Addressing Deception

LONDON, UNITED KINGDOM

Primary Investigator: Marius Hobbhahn

Project Description:

This project investigates deceptively aligned AI systems: when a model which is not actually aligned temporarily acts aligned in order to deceive its creators or its training process. Deceptively aligned models amplify existing AI risks – from biased decisions to dangerous CBRN (Chemical, Biological, Radiological, and Nuclear) capabilities – by obscuring the detection of these critical risks.

To measure the deceptive potential of AI models, this project develops White Box Evaluations for AI deception. The project aims to develop datasets and tools for simple whitebox detection methods, e.g. probes, for different types of deception. 

NEW YORK, NY

Primary Investigator: He He

Project Description:

Deceptive AI behavior poses significant challenges in evaluation and oversight, which is crucial for ensuring that AI systems operate as intended.

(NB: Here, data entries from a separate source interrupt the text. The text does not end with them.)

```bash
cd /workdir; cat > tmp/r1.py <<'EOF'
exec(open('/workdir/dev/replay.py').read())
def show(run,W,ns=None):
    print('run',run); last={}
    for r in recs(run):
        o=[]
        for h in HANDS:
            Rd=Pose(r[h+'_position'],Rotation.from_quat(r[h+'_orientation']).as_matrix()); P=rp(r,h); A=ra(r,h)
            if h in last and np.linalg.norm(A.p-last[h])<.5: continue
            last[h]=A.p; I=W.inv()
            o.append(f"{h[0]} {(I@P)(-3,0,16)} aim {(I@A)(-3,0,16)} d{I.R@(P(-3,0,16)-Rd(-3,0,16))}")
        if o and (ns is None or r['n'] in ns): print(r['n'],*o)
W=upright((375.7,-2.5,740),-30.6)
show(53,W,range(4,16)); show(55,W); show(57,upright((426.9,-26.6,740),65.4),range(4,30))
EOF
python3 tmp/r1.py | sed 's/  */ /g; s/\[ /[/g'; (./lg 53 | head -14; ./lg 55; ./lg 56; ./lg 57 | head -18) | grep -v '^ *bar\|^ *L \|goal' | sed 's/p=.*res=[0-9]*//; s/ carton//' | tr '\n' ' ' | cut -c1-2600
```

This project evaluates, characterizes, and mitigates deceptive behavior arising from reward hacking. The research aims to determine how and how often AI tricks humans during training; analyze what influences the emergence of deceptive behavior, like the complexity of the task and the AI’s size; and develop techniques to monitor AI during training to prevent it from exploiting human biases, ensuring they perform tasks fully. To achieve this, the project will use both synthesized and real human feedback to study AI behavior on complex tasks like long context question answering, and inspect both the behavior and internal mechanism of the model.